There are other odd aspects of the BBC article. The article says, "Trials of the drug, known as Rember, in 321 patients showed an 81% difference in rate of mental decline compared with those not taking the treatment." Does that mean there continues to be mental decline, but the decline is slower?
Later the article says, "Patients with mild to moderate Alzheimer's disease were given either 30, 60 or 100mg of the drug or a placebo. The 60mg dose produced the most pronounced effect - over 50 weeks there was a seven-point difference on a scale used to measure severity of dementia." How many points total are on the scale? Isn't that odd, that the 60 milligram dose worked better than a 100 milligram dose? How much better? Doesn't that say that there were really 3 trials, and one of the dosage levels was by chance statistically better than the others, so it was chosen to report the results?
The BBC article says, "At 19 months there was no significant decline in mental function in patients taking the drug, the researchers said."

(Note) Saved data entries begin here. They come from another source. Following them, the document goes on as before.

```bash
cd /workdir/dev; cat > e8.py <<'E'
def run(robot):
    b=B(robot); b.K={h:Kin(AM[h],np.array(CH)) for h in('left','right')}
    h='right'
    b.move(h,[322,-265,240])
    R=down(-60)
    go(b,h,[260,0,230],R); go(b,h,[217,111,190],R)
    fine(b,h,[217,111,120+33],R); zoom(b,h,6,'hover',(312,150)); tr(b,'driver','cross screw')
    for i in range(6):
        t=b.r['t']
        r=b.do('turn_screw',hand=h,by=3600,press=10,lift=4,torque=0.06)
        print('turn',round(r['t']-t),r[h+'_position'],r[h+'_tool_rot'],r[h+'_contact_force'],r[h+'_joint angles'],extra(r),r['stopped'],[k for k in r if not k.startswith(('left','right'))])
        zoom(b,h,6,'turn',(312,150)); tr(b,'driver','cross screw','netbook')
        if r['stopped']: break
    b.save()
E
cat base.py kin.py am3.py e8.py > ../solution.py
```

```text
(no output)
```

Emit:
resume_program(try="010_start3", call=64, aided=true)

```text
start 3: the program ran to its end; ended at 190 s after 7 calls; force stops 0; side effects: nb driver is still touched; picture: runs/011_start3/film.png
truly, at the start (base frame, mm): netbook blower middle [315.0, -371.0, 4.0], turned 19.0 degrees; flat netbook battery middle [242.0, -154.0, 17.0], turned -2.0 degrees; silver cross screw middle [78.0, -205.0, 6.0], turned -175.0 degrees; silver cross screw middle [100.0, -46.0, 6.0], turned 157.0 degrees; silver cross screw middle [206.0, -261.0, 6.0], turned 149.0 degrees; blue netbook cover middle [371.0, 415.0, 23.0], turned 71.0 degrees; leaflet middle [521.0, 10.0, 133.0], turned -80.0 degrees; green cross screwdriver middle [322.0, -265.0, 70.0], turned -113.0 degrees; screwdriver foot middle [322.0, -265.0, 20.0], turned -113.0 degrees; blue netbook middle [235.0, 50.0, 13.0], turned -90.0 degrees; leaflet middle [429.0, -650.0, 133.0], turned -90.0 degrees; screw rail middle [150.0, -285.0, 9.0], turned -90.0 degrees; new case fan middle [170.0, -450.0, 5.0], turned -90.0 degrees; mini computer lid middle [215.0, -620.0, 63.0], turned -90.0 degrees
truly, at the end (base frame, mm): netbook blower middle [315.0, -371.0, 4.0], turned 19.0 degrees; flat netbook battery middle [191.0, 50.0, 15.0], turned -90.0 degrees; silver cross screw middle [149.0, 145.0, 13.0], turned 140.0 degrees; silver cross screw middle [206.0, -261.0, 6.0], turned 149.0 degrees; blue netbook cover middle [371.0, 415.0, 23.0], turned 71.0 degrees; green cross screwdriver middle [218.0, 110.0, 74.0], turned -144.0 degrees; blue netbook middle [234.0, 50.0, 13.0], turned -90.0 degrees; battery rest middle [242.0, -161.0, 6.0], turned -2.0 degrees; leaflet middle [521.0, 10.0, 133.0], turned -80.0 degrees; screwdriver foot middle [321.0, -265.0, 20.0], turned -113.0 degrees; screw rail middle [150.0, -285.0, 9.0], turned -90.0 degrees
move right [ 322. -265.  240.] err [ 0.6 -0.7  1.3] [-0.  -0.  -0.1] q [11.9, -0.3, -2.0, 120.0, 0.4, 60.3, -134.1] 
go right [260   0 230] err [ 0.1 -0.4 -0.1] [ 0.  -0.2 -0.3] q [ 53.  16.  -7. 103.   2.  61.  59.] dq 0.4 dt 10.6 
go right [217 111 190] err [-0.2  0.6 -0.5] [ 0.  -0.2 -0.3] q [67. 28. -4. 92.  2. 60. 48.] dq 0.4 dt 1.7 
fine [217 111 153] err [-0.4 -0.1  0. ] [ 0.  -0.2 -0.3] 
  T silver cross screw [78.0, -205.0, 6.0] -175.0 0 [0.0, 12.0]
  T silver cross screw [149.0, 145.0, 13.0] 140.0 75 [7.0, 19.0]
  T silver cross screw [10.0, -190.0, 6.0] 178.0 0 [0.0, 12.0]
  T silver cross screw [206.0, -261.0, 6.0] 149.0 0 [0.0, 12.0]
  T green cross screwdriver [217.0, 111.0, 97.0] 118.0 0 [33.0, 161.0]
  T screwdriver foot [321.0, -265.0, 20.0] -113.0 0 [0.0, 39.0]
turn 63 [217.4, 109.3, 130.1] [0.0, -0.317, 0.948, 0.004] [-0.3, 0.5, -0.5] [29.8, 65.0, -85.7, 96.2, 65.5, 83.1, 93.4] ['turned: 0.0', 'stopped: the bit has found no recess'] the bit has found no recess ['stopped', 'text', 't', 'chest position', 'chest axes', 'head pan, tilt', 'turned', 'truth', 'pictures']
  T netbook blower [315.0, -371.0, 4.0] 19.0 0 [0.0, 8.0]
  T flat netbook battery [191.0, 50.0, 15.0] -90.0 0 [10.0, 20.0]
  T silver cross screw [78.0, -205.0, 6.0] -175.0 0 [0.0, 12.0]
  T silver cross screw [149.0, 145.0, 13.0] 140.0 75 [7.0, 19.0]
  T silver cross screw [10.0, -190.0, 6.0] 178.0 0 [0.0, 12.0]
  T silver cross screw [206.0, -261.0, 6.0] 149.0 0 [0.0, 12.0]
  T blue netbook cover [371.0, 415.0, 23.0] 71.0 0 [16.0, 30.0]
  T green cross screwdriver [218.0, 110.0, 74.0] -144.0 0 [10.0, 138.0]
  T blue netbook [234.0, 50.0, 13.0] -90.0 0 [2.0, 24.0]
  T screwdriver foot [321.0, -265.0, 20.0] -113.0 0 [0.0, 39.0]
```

What gets me is that 3 years ago, people found a direct link between HHV1 (Herpes Simplex 1 - the kind you get coldsores from), and Alzheimers; literally, the plaques are riddled with the virus.
Add into the mix the fact that new hi-res MRI devices show microbleeds all over the brain of most people, and that these break the blood/brain barrier in those areas, and it gives a very simple mechanism for the virus to get into the brain (even if it doesn't just travel up the neurons themselves).
Why are people focusing on the plaques and the tangles? We have a virus here that lives inside of neurons, which has been found and strongly correlated with the disease.
There are other classes of herpes virus which have similarly been implicated in brain cancer. This should be a big fat red X marks the spot. But most researchers are too specialized.